- Born: Graeme James Phillips April 1948
- Died: August 2025 (aged 77) Liverpool, England
- Education: Royal Central School of Speech and Drama
- Occupations: Theatre director; artistic director;
- Years active: c. 1970s–2015 (as artistic director) c. 1970s–2025 (as theatre director)
- Employer(s): Unity Theatre (1982–2015)

= Graeme Phillips =

British artistic director of theatre (1948–2025)

Graeme James Phillips (April 1948 – August 2025) was a British theatre director who was the artistic director of the Unity Theatre, Liverpool. During his tenure, several touring theatre companies came to Liverpool, as well as a production of the play Angels in America by Tony Kushner. He also helped establish both FACT Liverpool and the Homotopia festival.

==Life and career==
Phillips was born in April 1948. He trained at the Royal Central School of Speech and Drama in London and then worked around the UK including in Ipswich, Leeds, London, Crewe and the Gateway Theatre in Chester. He joined Merseyside Unity Theatre, which later became the Unity Theatre, in 1982. He was influential in the transformation of a dilapidated synagogue to a modern theatre, overseeing two capital redevelopments of the premises, and ultimately becoming its artistic director in the early 1990s. Touring theatre companies he brought to Liverpool included Told by an Idiot, Frantic Assembly, The Right Size, and Improbable. He noted Angels in America by Tony Kushner and David Yip's Gold Mountain as two personal highlights of his time at the Unity.

He also played a key role in establishing the purpose-built media and electronic arts centre FACT Liverpool, which opened in 2003, and in launching the Homotopia festival in 2004. Both were initially based in the Unity Theatre building.

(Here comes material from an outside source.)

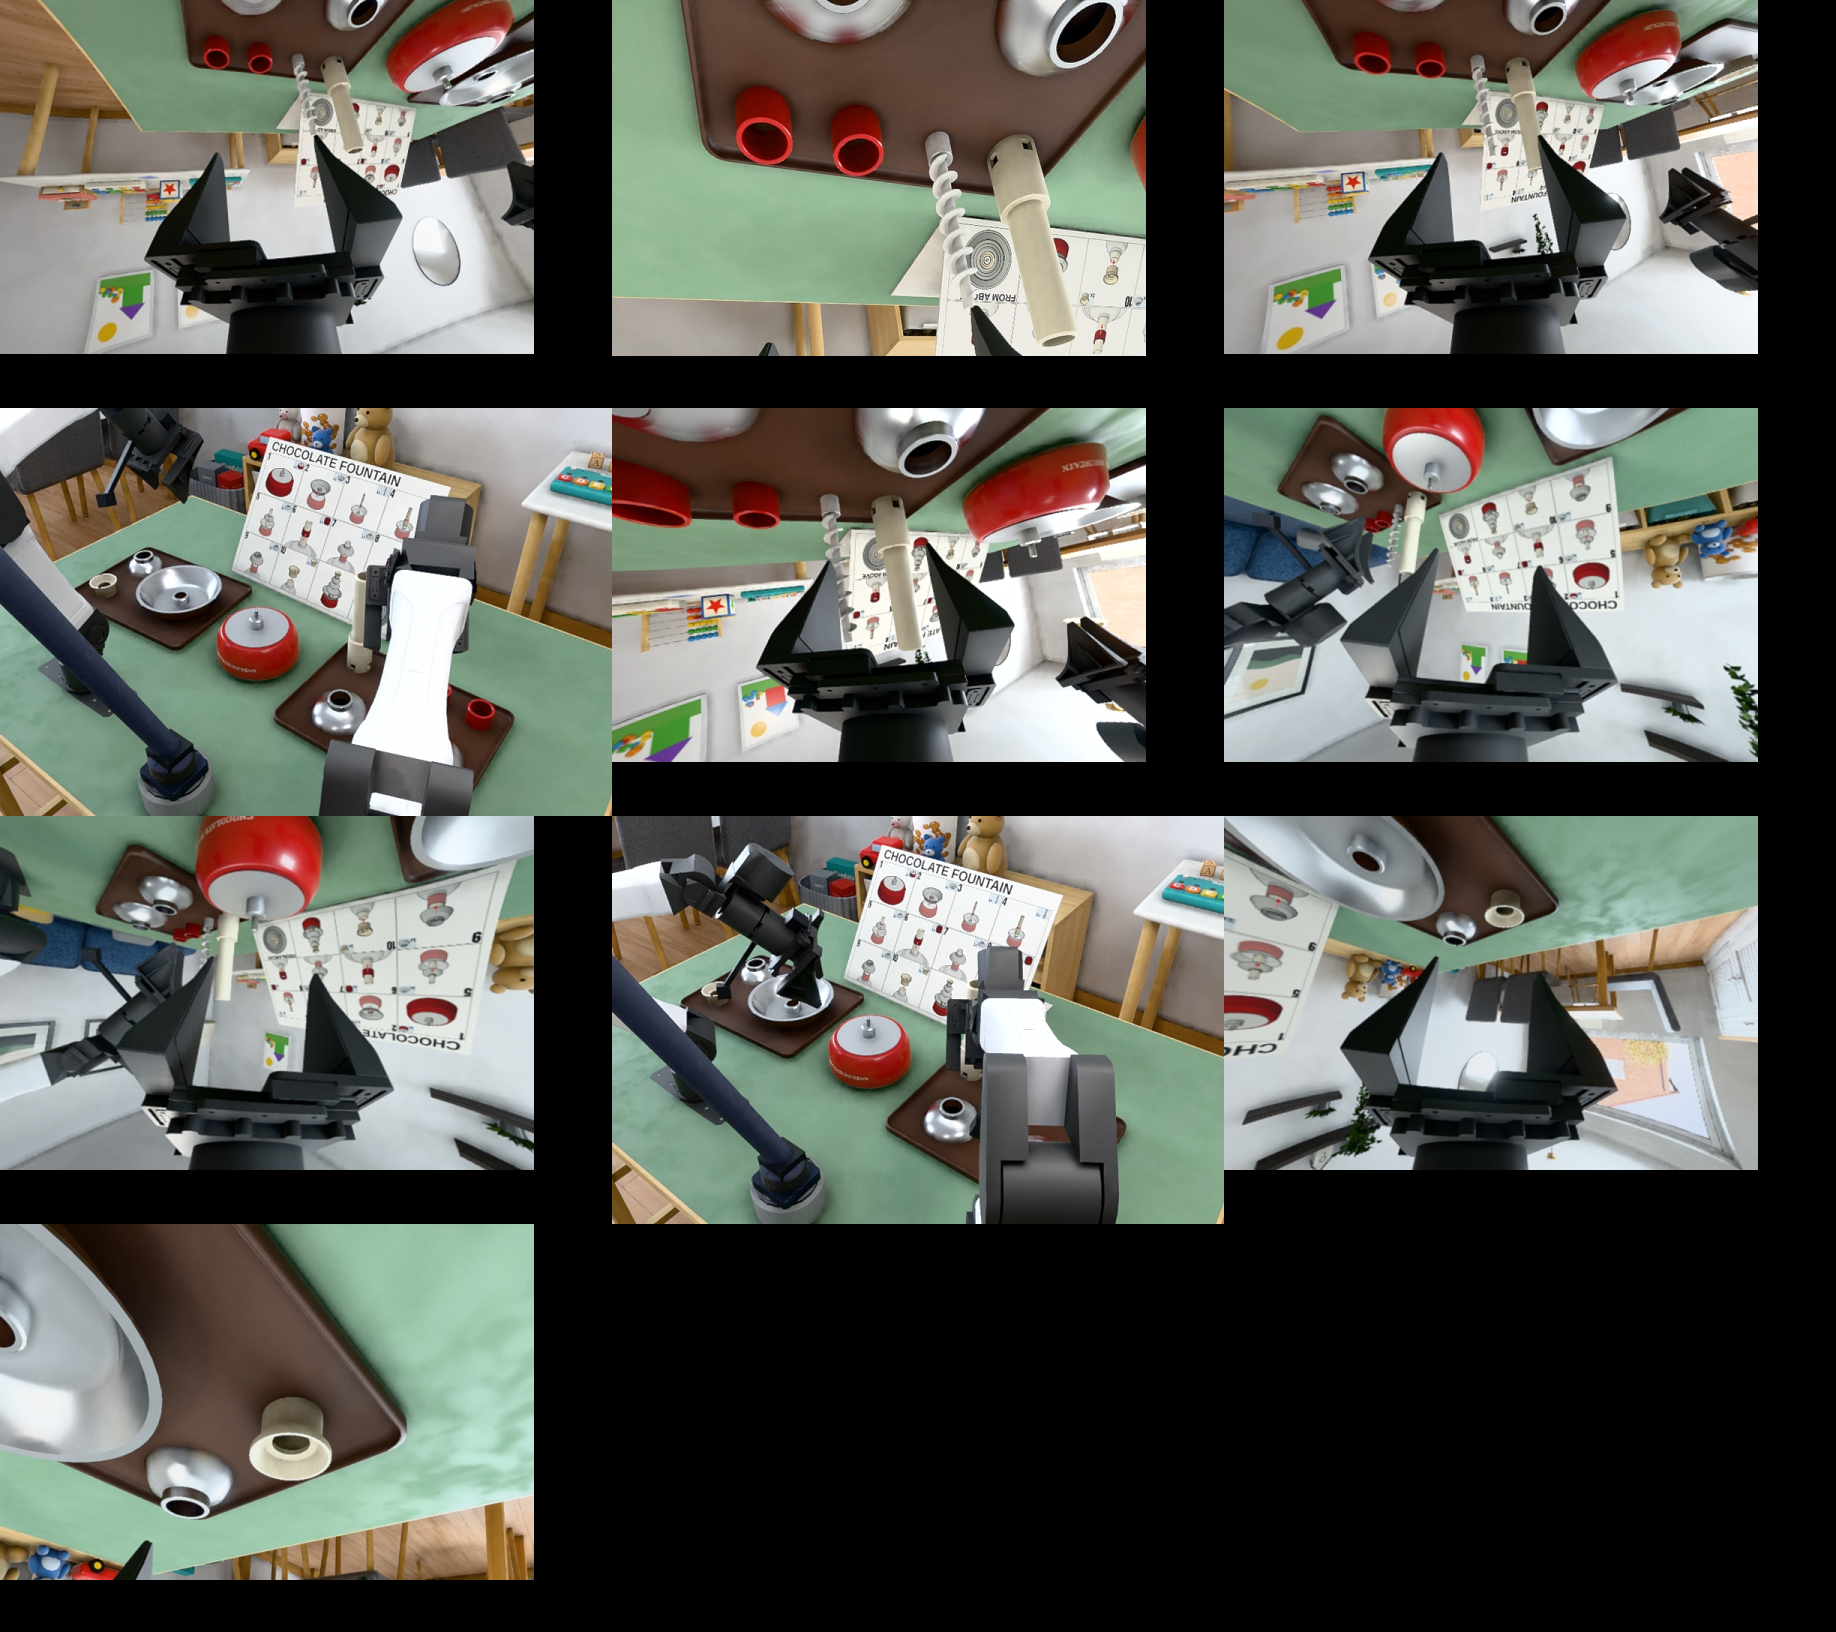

He retired as artistic director of the Unity Theatre in 2015, and that year was awarded an MBE in the 2015 New Year's Honours for his services to the arts in Liverpool.

Phillips continued to direct productions after his retirement as artistic director. In 2024 he directed a revival of Krapp's Last Tape by Samuel Beckett, bringing to the play his own experience of dementia. Phillips started working on a production of The Maids by Jean Genet in April 2025.'

Phillips lived in Green Heys Care Home, a care home in Liverpool, from 2021 due to the progression of Lewy body dementia. On 1 September 2025, the Unity Theatre announced his death at the age of 77, which occurred at the care home in August from complications of Parkinson's disease, with which he had been diagnosed in 2015. The production of The Maids, scheduled to open in October, was taken over by Elinor Randle, the Unity Theatre's artistic director since 2024.